PAGE 3
Elizabeth B. Browning
by
* * * * *
Crabb Robinson, who knew everything and everybody, being very much such a man as John Kenyon, has left on record the fact that Mr. Kenyon had a face like a Benedictine monk, a wit that never lagged, a generous heart, and a tongue that ran like an Alpine cascade.
A razor with which you can not shave may have better metal in it than one with a perfect edge. One has been sharpened and the other not. And I am very sure that the men who write best do not necessarily know the most; Fate has put an edge on them–that’s all. A good kick may start a stone rolling, when otherwise it rests on the mountain-side for a generation.
Kenyon was one type of the men who rest on the mountain-side. He dabbled in poetry, wrote book-reviews, collected rare editions, attended first nights, spoke mysteriously of “stuff” he was working on; and sometimes confidentially told his lady friends of his intention to bring it out when he had gotten it into shape, asking their advice as to bindings, etc. Men of this type rarely bring out their stuff, for the reason that they never get it into shape. When they refer to the novel they have on the stocks, they refer to a novel they intend to write. It is yet in the ink-bottle. And there it remains–all for the want of one good kick–but perhaps it’s just as well.
Yet these friendly beings are very useful members of society. They are brighter companions and better talkers than the men who exhaust themselves in creative work and at odd times favor their friends with choice samples of literary irritability. John Kenyon wrote a few bright little things, but his best work was in the encouragement he gave others. He sought out all literary lions and tamed them with his steady glance. They liked his prattle and good-cheer, and he liked them for many reasons–one of which was because he could go away and tell how he advised them about this, that and the other. Then he fed them, too.

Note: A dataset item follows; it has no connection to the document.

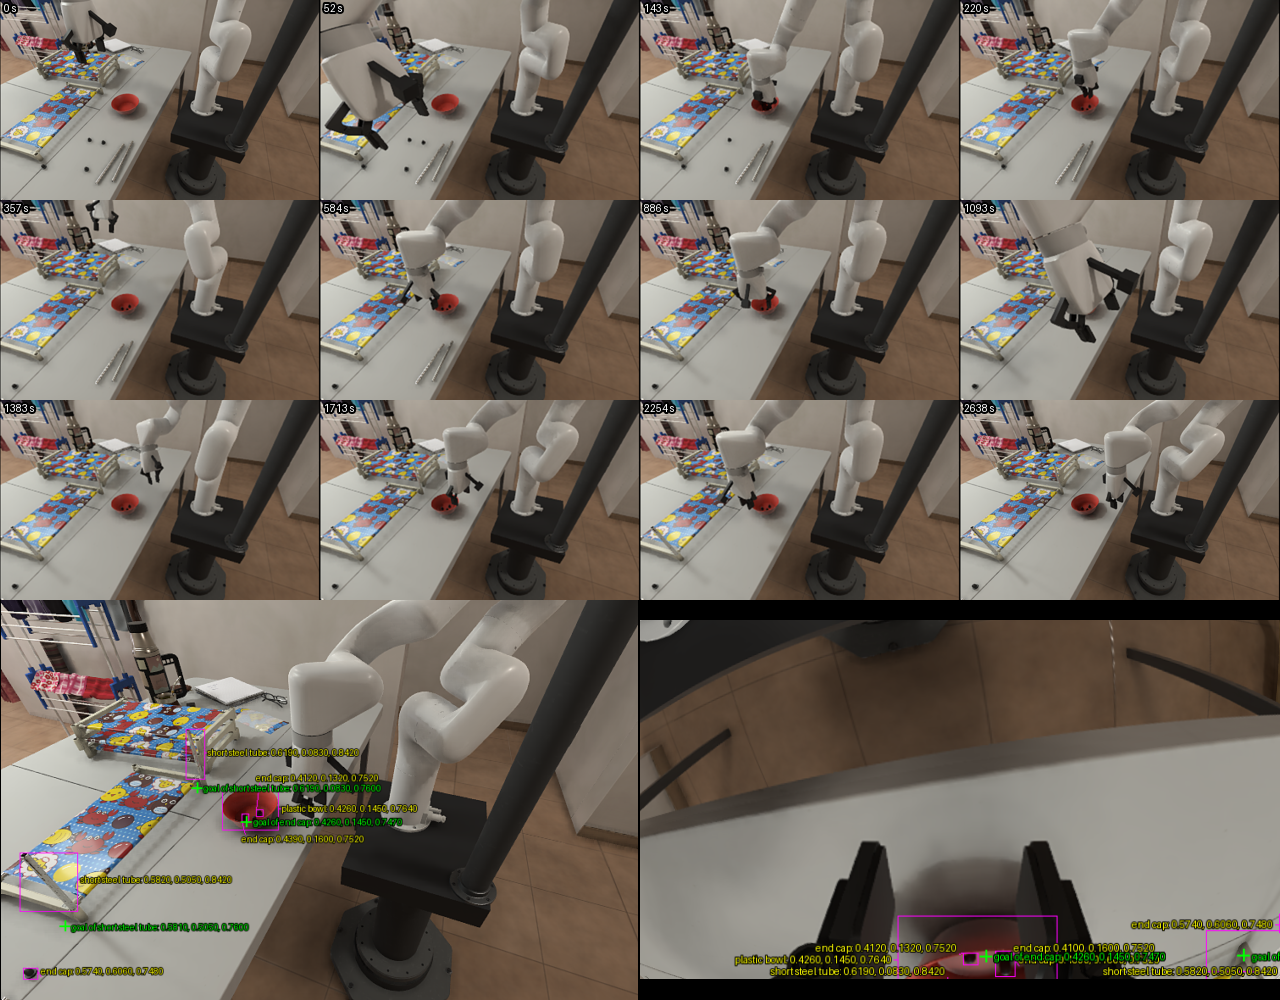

And so unrivaled was Kenyon in this line that he won for himself the title of “The Feeder of Lions.” Now, John Kenyon–rich, idle, bookish and generous–saw in the magazines certain fine little poems by one Elizabeth Barrett. He also ascertained that she had published several books. Mr. Kenyon bought one of these volumes and sent it by a messenger with a little note to Miss Barrett telling how much he had enjoyed it, and craved that she would inscribe her name and his on the fly-leaf and return by bearer. Of course she complied with such a modest request so gracefully expressed; these things are balm to poets’ souls. Next, Mr. Kenyon called to thank Miss Barrett for the autograph. Soon after, he wrote to inform her of a startling fact that he had just discovered: they were kinsmen, cousins or something–a little removed, but cousins still. In a few weeks they wrote letters back and forth beginning thus: Dear Cousin.
And I am glad of this cousinly arrangement between lonely young people. They grasp at it; and it gives an excuse for a bit of closer relationship than could otherwise exist with propriety. Goodness me! is he not my cousin? Of course he may call as often as he chooses. It is his right.
But let me explain here that at this time Mr. Kenyon was not so very young–that is, he was not absurdly young: he was fifty. But men who really love books always have young hearts. Kenyon’s father left him a fortune, no troubles had ever come his way, and his was not the temperament that searches them out. He dressed young, looked young, acted young, felt young.